BAKERSFIELD, Calif. (KGET) — El hombre que violó y asesinó a Patricia Alatorre, de 13 años, fue sentenciado el martes a cadena perpetua sin posibilidad de libertad condicional después de que la familia de la víctima le dijo a la corte cómo cambió sus vidas.

Armando Cruz, de 26 años, se declaró culpable el mes pasado de asesinato en primer grado, violación y otros cargos presentados por el asesinato de Patricia.

La madre de Patricia, Clara Álvarez, escribió una carta diciendo que todo lo que tiene de su hija son recuerdos. A veces trata de imaginar cómo se vería Patricia si todavía estuviera viva.

Cruz, a quien Álvarez se refirió repetidamente como un “monstruo”, merece pasar el resto de sus días en una celda, escribió.

Armando Cruz se sienta junto a sus abogados, el Defensor Público Adjunto Thomas Pope y la Defensora Pública Asistente en Jefe Tanya Richard, mientras es sentenciado a cadena perpetua sin libertad condicional.

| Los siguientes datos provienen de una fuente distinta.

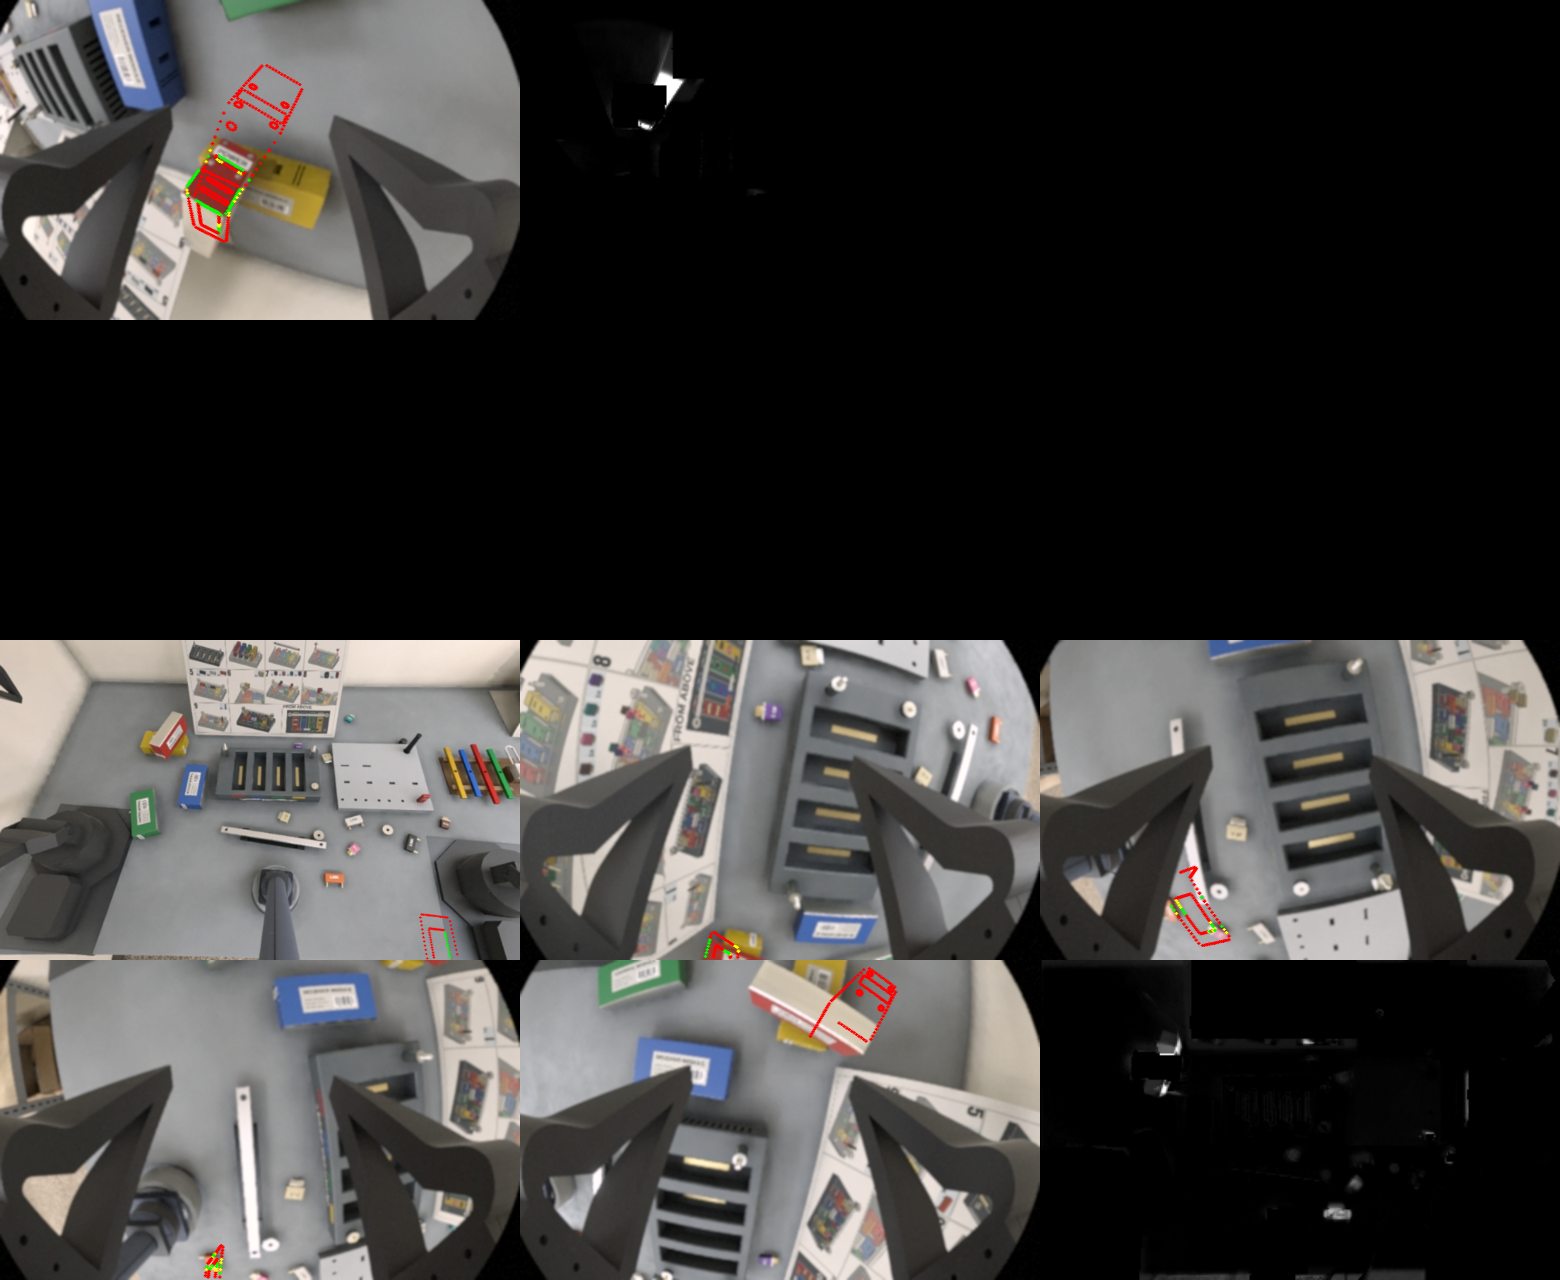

“Este asesino de niños es una persona cruel, fea y enfermiza que nunca debería volver a ver la luz del día”, escribió.

La cámara de vigilancia de un vecino capturó a Patricia, quien inicialmente se reportó como desaparecida, subiéndose a una camioneta blanca a fines del 1 de julio de 2020. Más tarde se encontraron conversaciones en su cuenta de Instagram entre ella y un hombre que insistía en que lo conociera.

Ese hombre, identificado como Cruz, fue detenido días después en su casa de Inglewood y describió en detalle cómo mató al adolescente, según documentos judiciales. Dirigió a los investigadores al lugar donde dejó su teléfono celular y al sitio de construcción donde arrojó su cuerpo y le prendió fuego.

La hermana de Patricia, Vivianna Alatorre, dijo que la familia se vio obligada a tener un funeral con ataúd cerrado.

Patricia era su mejor amiga, dijo Vivianna Alatorre al tribunal. Perderla cambió su forma de ver la vida. Su familia tuvo que mudarse y, a menudo, tiene miedo cuando sale de la casa y se pregunta si ella también será asesinada.

“Tener un hermano asesinado me cambió profundamente”, dijo. “Te cambia el alma”.

Cruz se sentó en silencio, mirando hacia la mesa de la defensa durante la mayor parte de la audiencia.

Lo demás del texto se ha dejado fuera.